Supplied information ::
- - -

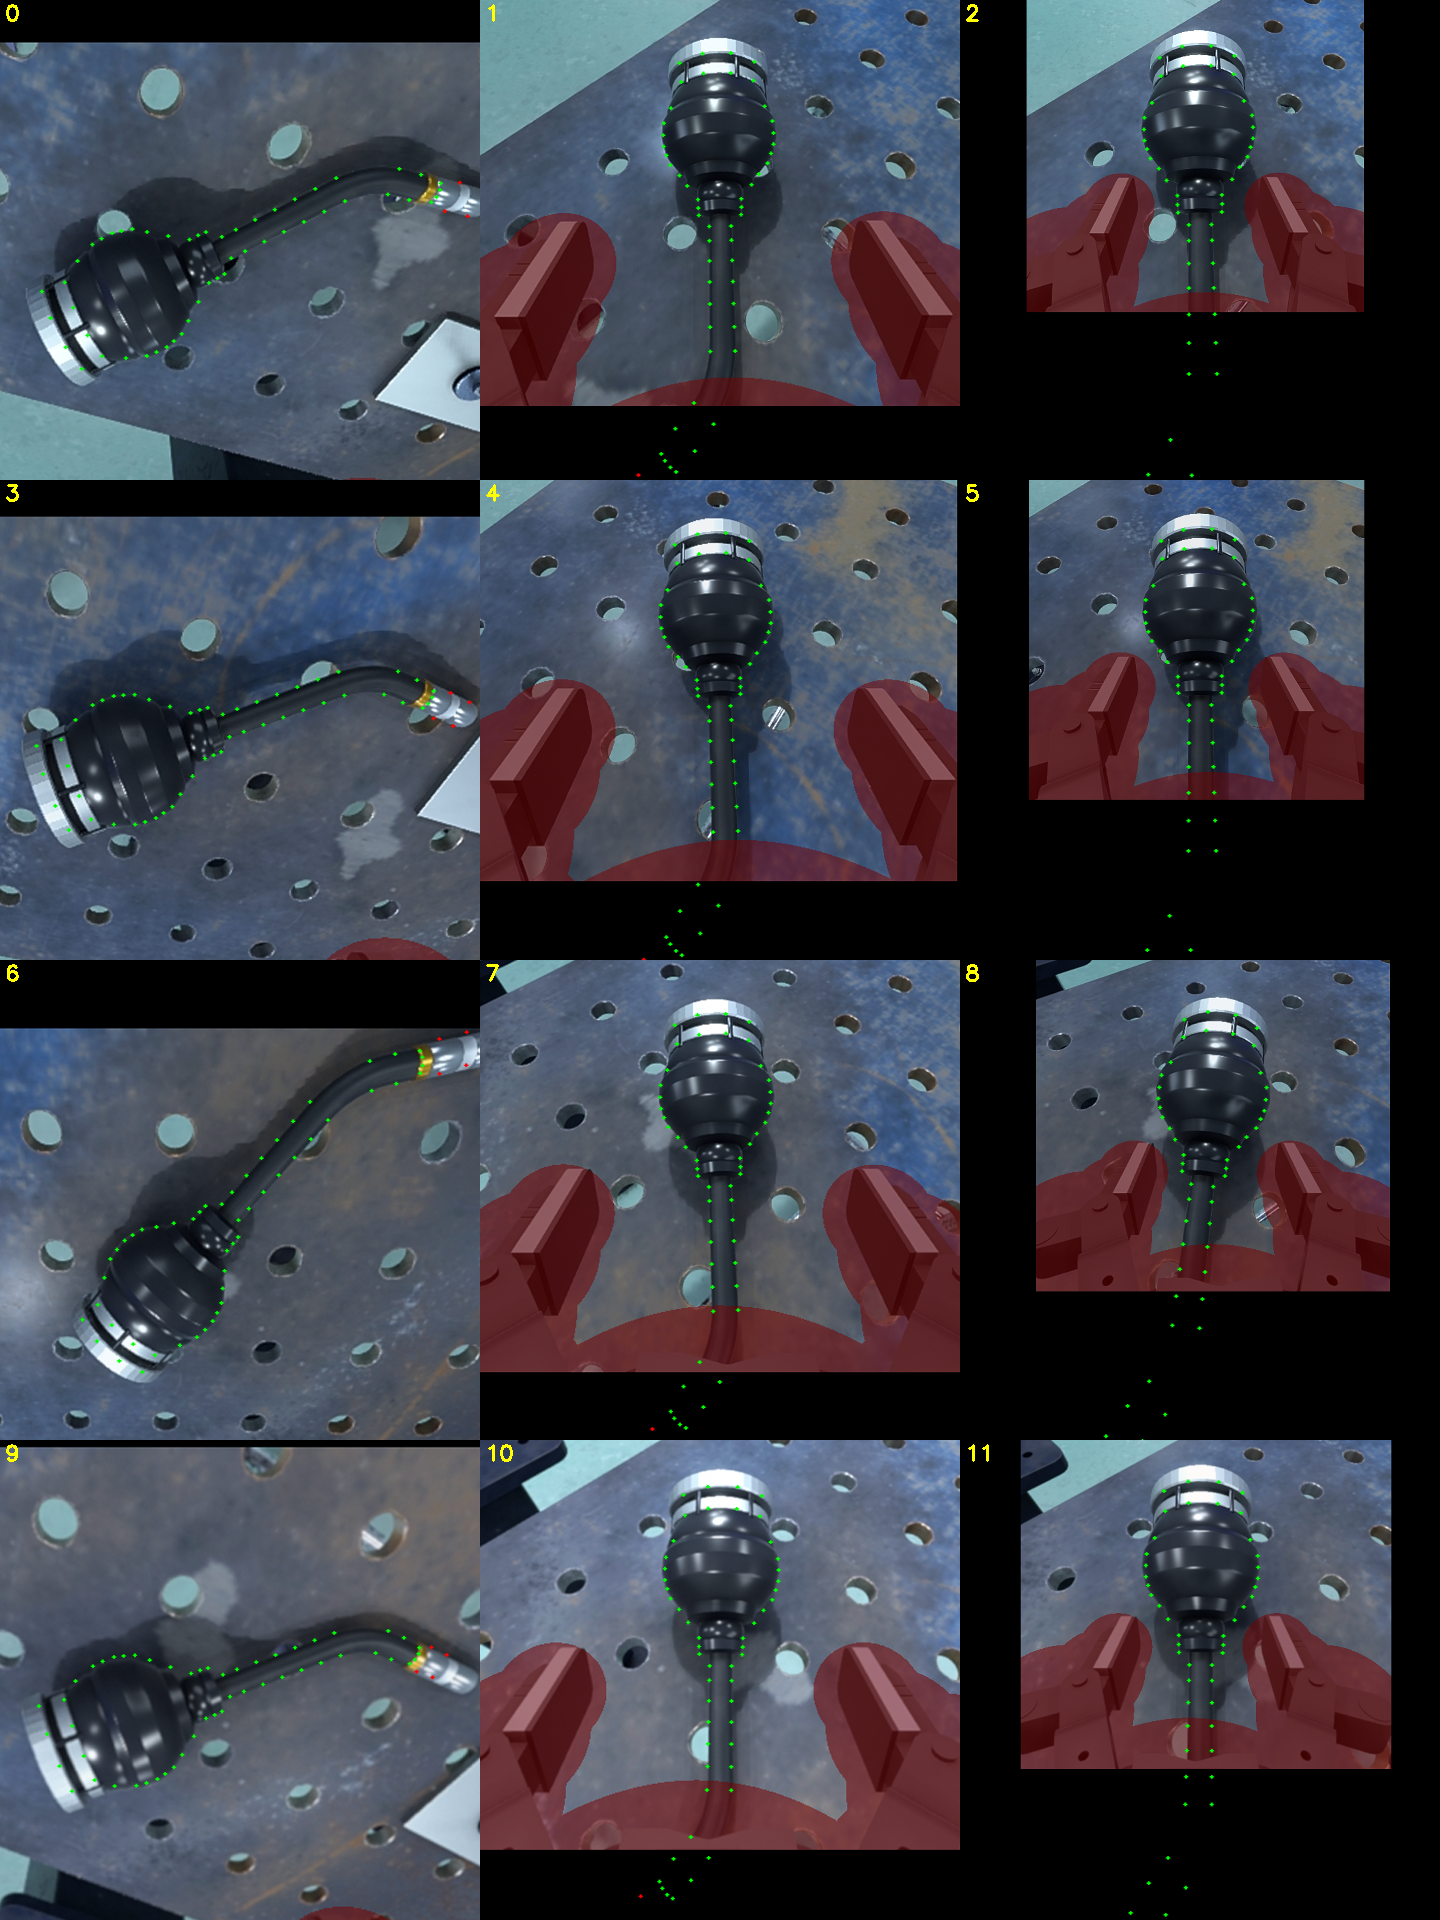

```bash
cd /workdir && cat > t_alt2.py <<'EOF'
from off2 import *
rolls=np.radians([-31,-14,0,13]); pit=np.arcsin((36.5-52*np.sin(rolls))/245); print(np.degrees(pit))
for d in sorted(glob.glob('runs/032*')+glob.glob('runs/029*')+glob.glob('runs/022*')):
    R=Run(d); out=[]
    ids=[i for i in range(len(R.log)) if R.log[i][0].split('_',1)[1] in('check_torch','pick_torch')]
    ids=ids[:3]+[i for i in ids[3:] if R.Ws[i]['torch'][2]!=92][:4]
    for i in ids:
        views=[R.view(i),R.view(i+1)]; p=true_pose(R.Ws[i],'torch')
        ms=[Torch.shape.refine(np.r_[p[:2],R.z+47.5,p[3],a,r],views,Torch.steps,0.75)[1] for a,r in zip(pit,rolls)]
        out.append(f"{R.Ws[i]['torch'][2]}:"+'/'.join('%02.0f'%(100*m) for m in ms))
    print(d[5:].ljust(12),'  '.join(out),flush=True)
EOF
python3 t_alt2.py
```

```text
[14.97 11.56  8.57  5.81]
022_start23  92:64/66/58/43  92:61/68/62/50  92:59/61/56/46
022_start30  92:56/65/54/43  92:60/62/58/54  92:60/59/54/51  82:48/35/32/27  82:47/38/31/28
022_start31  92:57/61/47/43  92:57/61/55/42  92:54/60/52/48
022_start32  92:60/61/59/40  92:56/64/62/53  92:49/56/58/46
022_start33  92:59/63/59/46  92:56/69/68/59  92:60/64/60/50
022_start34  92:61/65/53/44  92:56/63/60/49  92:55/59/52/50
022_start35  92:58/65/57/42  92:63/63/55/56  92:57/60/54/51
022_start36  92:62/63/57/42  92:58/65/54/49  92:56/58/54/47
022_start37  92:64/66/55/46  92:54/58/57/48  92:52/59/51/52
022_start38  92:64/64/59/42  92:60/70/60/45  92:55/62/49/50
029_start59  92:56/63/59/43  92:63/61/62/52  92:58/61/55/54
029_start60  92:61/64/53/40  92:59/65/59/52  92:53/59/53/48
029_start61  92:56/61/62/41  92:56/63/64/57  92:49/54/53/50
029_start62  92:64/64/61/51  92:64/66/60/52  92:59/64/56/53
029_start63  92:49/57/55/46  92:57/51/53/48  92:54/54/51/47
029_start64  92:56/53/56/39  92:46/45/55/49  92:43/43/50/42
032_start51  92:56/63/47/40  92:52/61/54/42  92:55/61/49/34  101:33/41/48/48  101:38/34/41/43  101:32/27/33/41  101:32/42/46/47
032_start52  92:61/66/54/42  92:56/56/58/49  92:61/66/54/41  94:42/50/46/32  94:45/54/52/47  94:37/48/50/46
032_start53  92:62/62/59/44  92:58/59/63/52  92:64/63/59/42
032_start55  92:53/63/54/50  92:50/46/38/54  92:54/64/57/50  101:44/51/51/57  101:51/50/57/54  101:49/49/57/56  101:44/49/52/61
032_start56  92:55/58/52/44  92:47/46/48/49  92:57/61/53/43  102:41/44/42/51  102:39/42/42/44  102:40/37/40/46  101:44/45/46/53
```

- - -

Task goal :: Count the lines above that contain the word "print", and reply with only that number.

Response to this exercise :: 2